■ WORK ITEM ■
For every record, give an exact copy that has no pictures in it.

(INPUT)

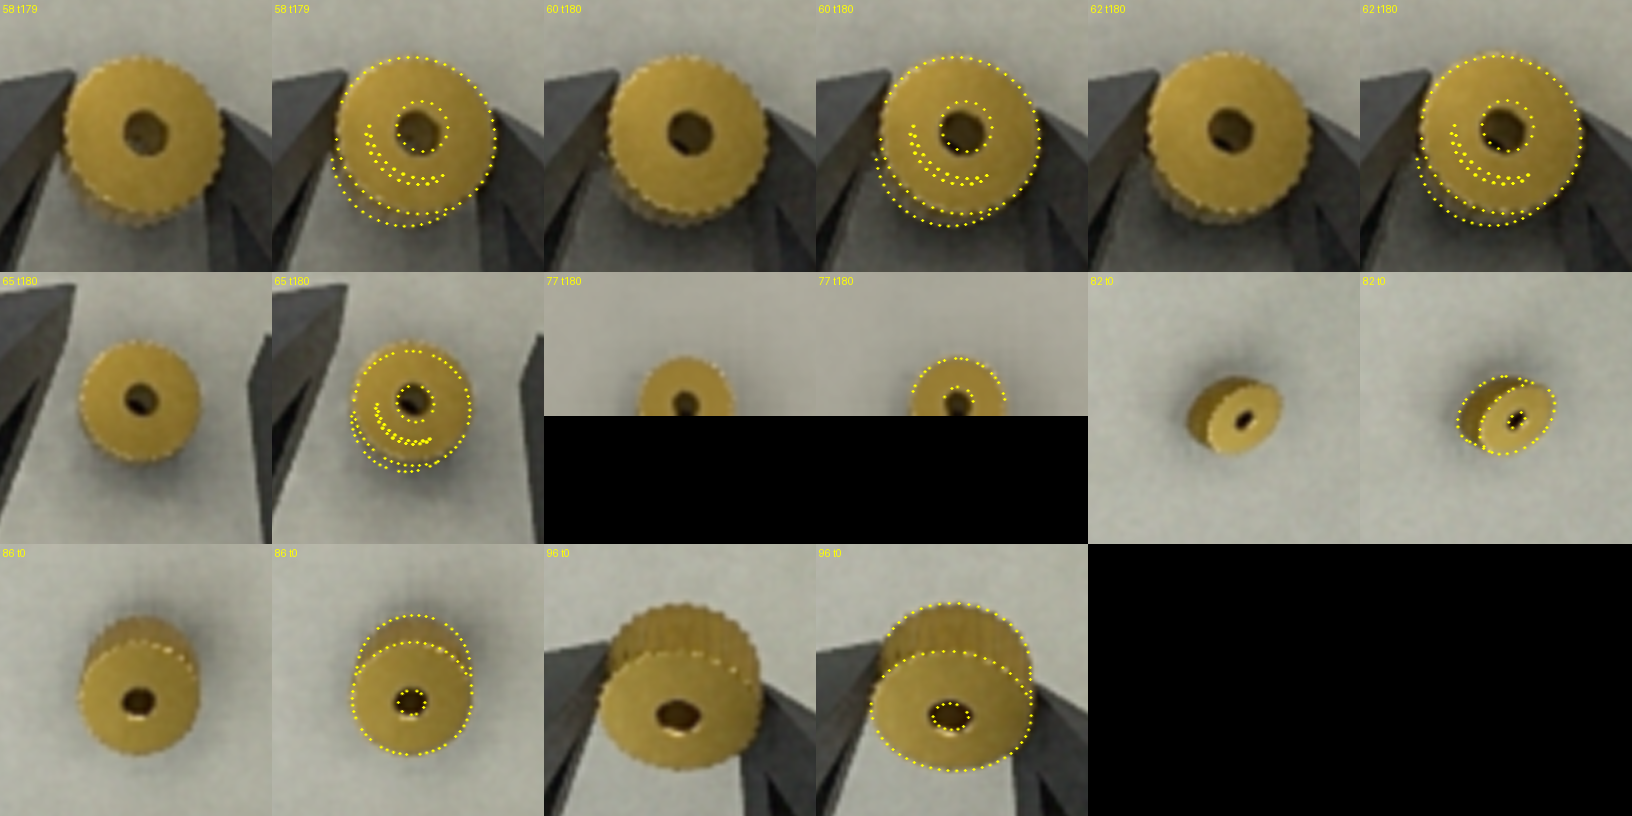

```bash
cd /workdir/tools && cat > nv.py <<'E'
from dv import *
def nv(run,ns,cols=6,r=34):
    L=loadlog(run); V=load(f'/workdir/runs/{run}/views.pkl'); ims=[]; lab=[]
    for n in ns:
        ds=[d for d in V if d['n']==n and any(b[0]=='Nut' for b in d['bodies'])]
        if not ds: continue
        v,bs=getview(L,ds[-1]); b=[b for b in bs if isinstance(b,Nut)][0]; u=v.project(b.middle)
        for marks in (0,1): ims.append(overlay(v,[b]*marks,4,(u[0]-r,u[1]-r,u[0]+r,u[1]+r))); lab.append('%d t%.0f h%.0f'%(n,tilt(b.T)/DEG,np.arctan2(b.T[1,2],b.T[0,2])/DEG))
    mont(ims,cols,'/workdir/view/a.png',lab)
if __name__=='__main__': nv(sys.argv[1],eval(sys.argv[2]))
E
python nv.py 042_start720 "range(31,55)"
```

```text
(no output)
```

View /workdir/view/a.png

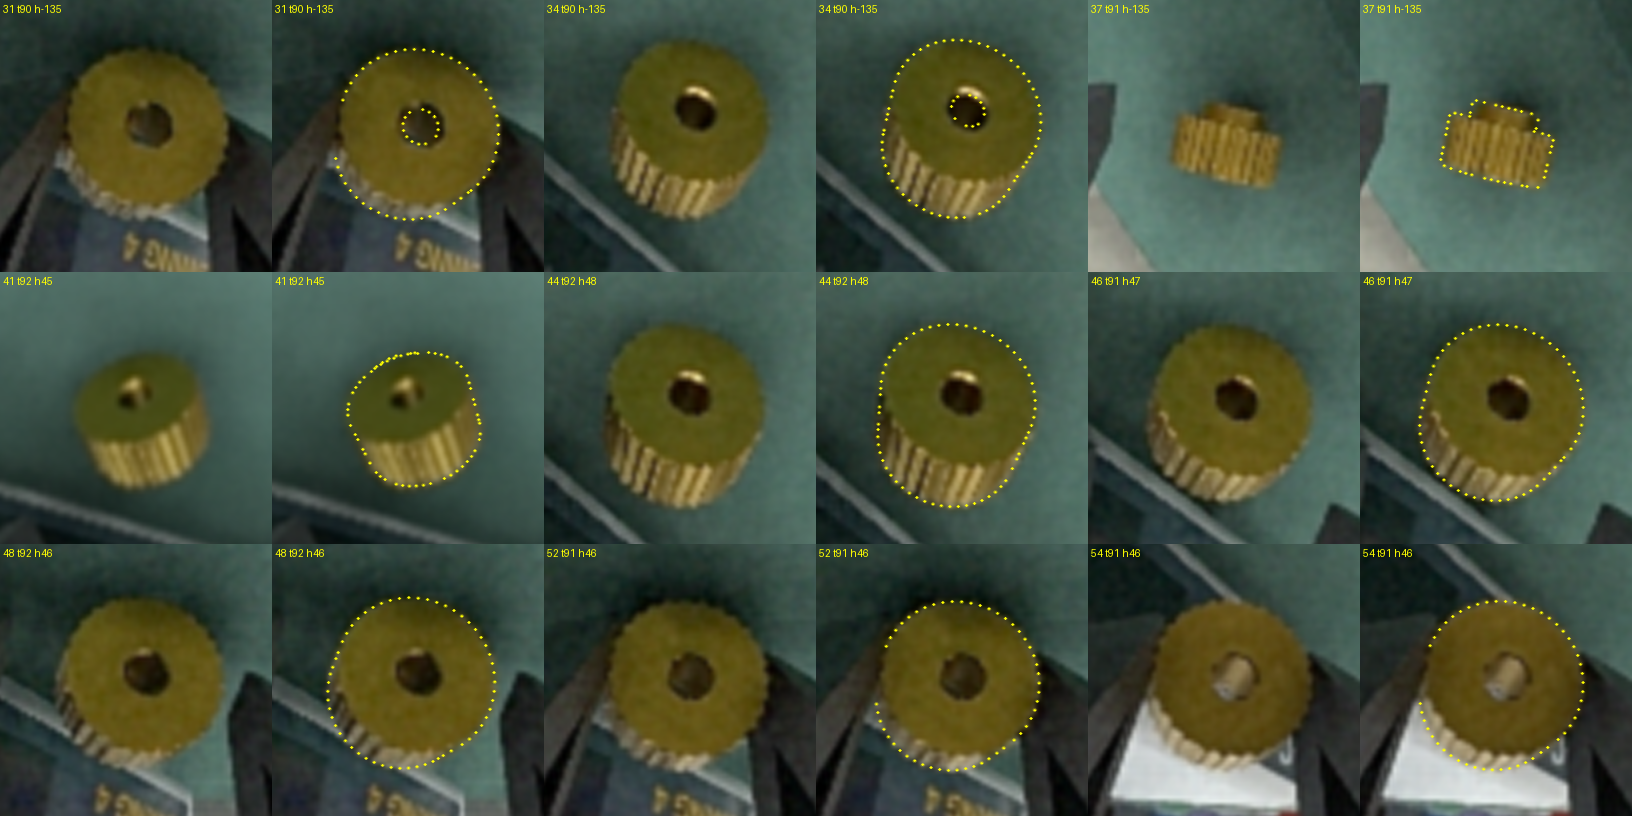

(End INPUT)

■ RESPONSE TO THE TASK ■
```bash
cd /workdir/tools && cat > nv.py <<'E'
from dv import *
def nv(run,ns,cols=6,r=34):
    L=loadlog(run); V=load(f'/workdir/runs/{run}/views.pkl'); ims=[]; lab=[]
    for n in ns:
        ds=[d for d in V if d['n']==n and any(b[0]=='Nut' for b in d['bodies'])]
        if not ds: continue
        v,bs=getview(L,ds[-1]); b=[b for b in bs if isinstance(b,Nut)][0]; u=v.project(b.middle)
        for marks in (0,1): ims.append(overlay(v,[b]*marks,4,(u[0]-r,u[1]-r,u[0]+r,u[1]+r))); lab.append('%d t%.0f h%.0f'%(n,tilt(b.T)/DEG,np.arctan2(b.T[1,2],b.T[0,2])/DEG))
    mont(ims,cols,'/workdir/view/a.png',lab)
if __name__=='__main__': nv(sys.argv[1],eval(sys.argv[2]))
E
python nv.py 042_start720 "range(31,55)"
```

```text
(no output)
```

View /workdir/view/a.png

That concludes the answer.